ここから言えるのは2つです。大家は住民票の第三者請求ができる立場になりうる。ただし出るかどうかは市町村長が「相当と認めるとき」の判断であって、申し出れば必ず取れるものではない。個別の可否と必要書類は、物件所在地の市区町村の窓口で確認してください。

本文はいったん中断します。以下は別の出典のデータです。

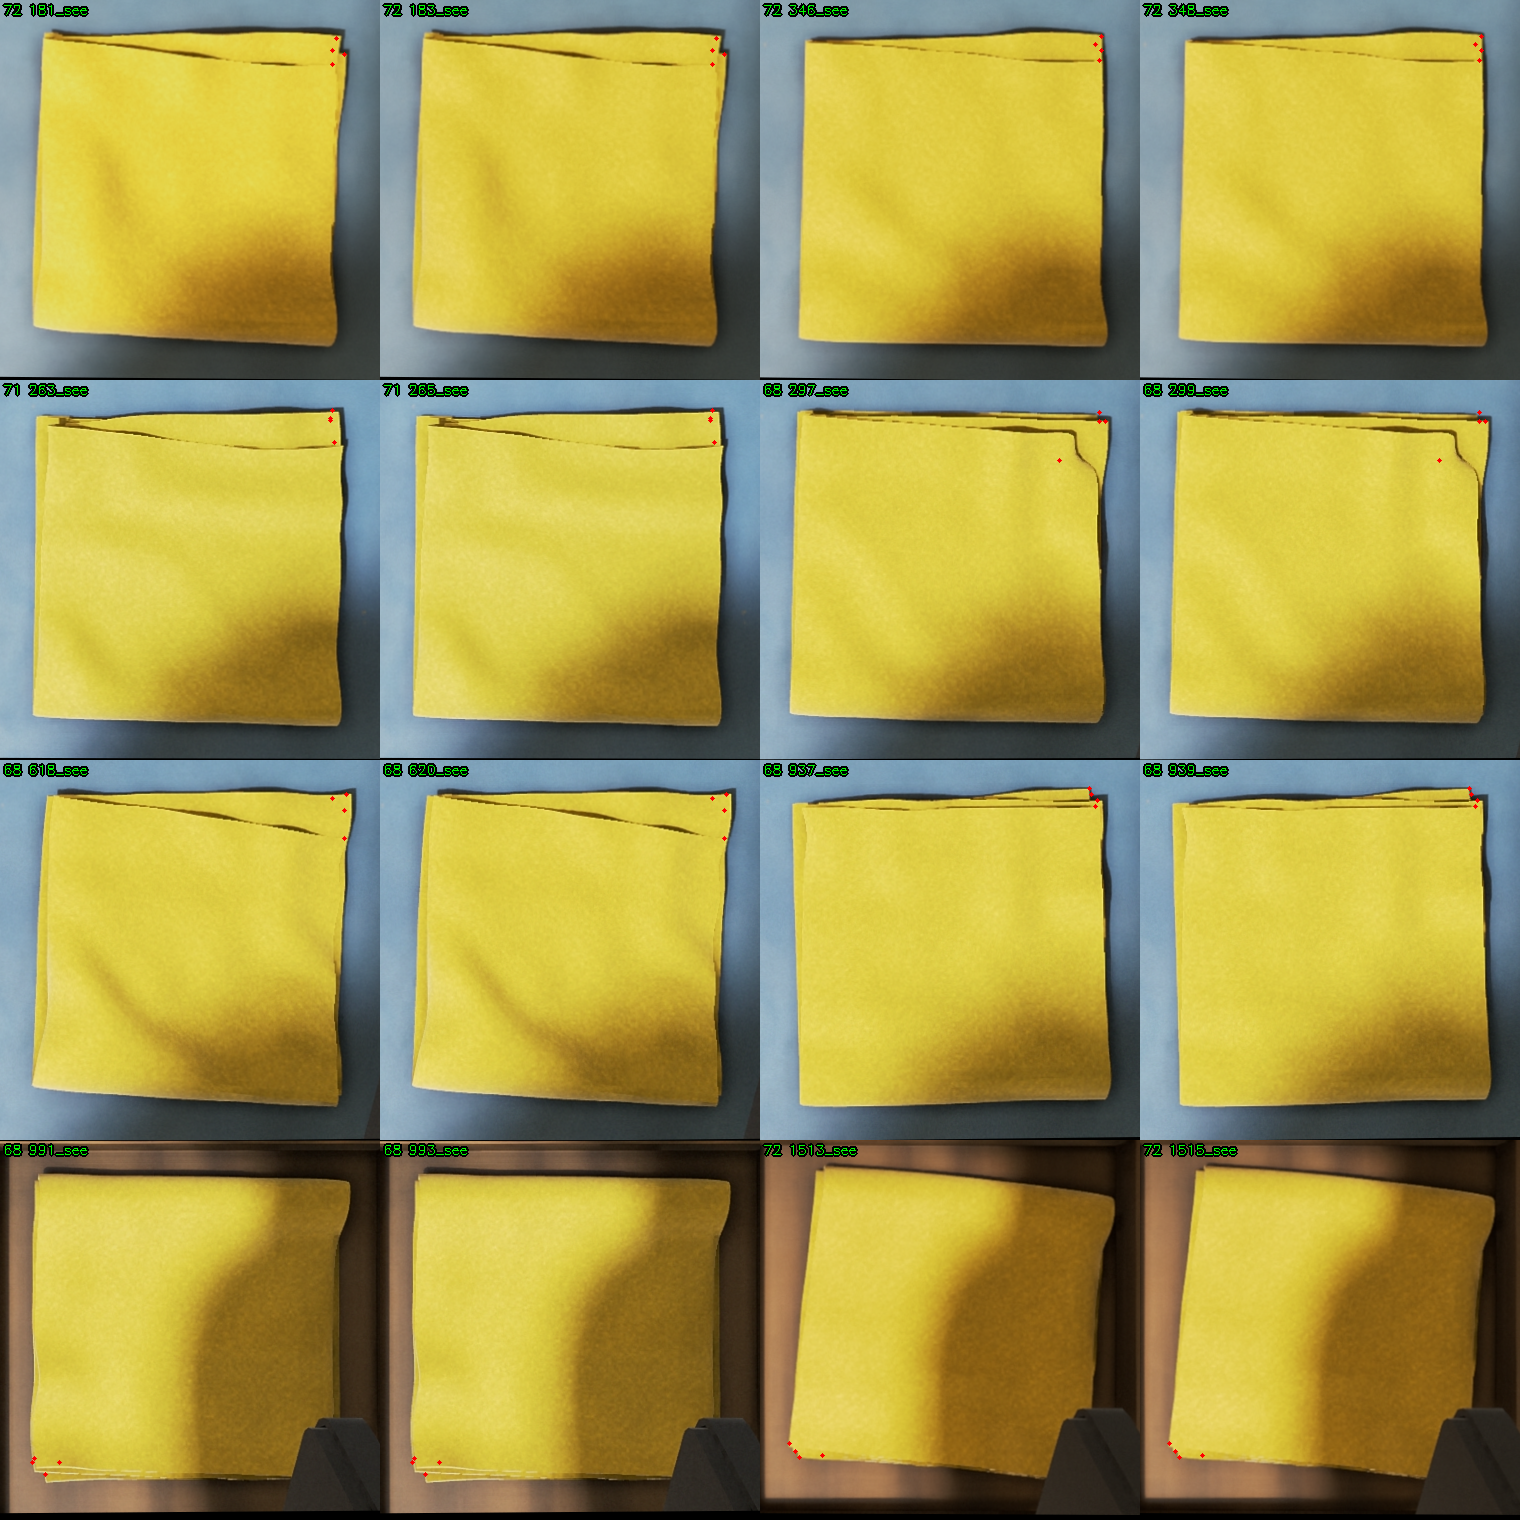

そしてもう1つ。学生が住民票を移していなければ、その市に取れる住民票がそもそも存在しません。鍵を渡す条件として住民票の異動を並べておくかどうかは、学生向けと社会人向けで判断が変わるところです。申込時に受け取る書類の扱いは、入居申込書と身分証のコピーはいつまで持てるのか|大家も個人情報取扱事業者ですにまとめています。
社会人の申込では、2か所目はどう変わるのか?
勤務先が書かれています。勤務先は住民票のような公的な記録ではありませんが、連絡が取れる相手が2つになります。代わりに入ってくるのが転勤です。学生の「4年で出る」と、社会人の「いつ出るか分からない」は、募集条件の期間の設計に直接効いてきます。入居者層をどこに置くかという判断そのものは、築古アパートは誰に貸すか|オーナーが入居者層を決めてから募集する順番で先に整理しておくと迷いません。

3か所目|法人が借主になると、特約の効き方が変わる
ここがいちばん見落とされます。消費者契約法2条1項は「消費者」を個人と定義し、かっこ書きで「事業として又は事業のために契約の当事者となる場合におけるものを除く」と書いています。2項の「事業者」は「法人その他の団体及び事業として又は事業のために契約の当事者となる場合における個人」。3項で「消費者契約」は消費者と事業者との間で締結される契約とされています。
この定義を賃貸に当てはめると、次のようになります。
- 賃貸経営をしている個人の大家は、2項の後半に当たり事業者の側です
- 入居者が個人なら、その契約は消費者契約です
- 社宅として法人が借主になる契約は、借主が法人なので消費者契約ではありません
効いてくるのは10条です。「消費者の権利を制限し又は消費者の義務を加重する消費者契約の条項であって、民法第一条第二項に規定する基本原則に反して消費者の利益を一方的に害するものは、無効とする」。この無効の主張は、消費者契約でなければ出てきません。学生本人や社会人本人を借主にすれば10条の枠の中、法人契約なら枠の外という差が生まれます。
ただし、個別の条項が有効か無効かは事案ごとの判断で、裁判例が積み上がっている領域です。原状回復の負担や違約金の条項を作るときは、一般的には弁護士に条文を見てもらうのが安全です。ここでお伝えできるのは、借主が個人か法人かで、同じ特約の危うさが変わるという枠組みまでです。
3か所を紙の上に落とす
やることは、募集図面の作り直しではありません。申込を受けたあとに使う書式を、2通りに分けておくだけです。
- 契約者を誰にするか。18歳以上なら本人でも成立する、という前提で選ぶ
- 住民票の異動を、鍵の引渡しの条件に並べるか。連絡が実家を回る形を許すかどうかと合わせて決める
- 借主が法人か個人かで、特約のひな型を分ける。法人契約の側では10条を前提にしない
学生向けを厚くするなら、3月に同時退去が来ることも同じ表に書き込んでおきます。審査の基準そのものをどこまで動かすかは、大家が入居審査をどこまで厳しくするか|空室が延びる基準と、緩めてはいけない一線と並べて考えると決めやすくなります。
まとめ
- 民法4条は2022年4月1日から「年齢十八歳をもって、成年とする」。5条2項の取消しが残るのは18歳未満だけ
- 住民基本台帳法22条の転入届は入居者の義務。12条の3第1項1号で大家も住民票の第三者請求ができるが、出るかどうかは市町村長の判断
- 消費者契約法2条1項・2項・3項の定義から、法人が借主の社宅契約は消費者契約ではなく、10条の無効の主張が出てこない
手元の入居申込書を開いて、勤務先の欄が空白の申込が何件あるかを数えてください。その件数が、上の3か所を切り替えなければならない件数です。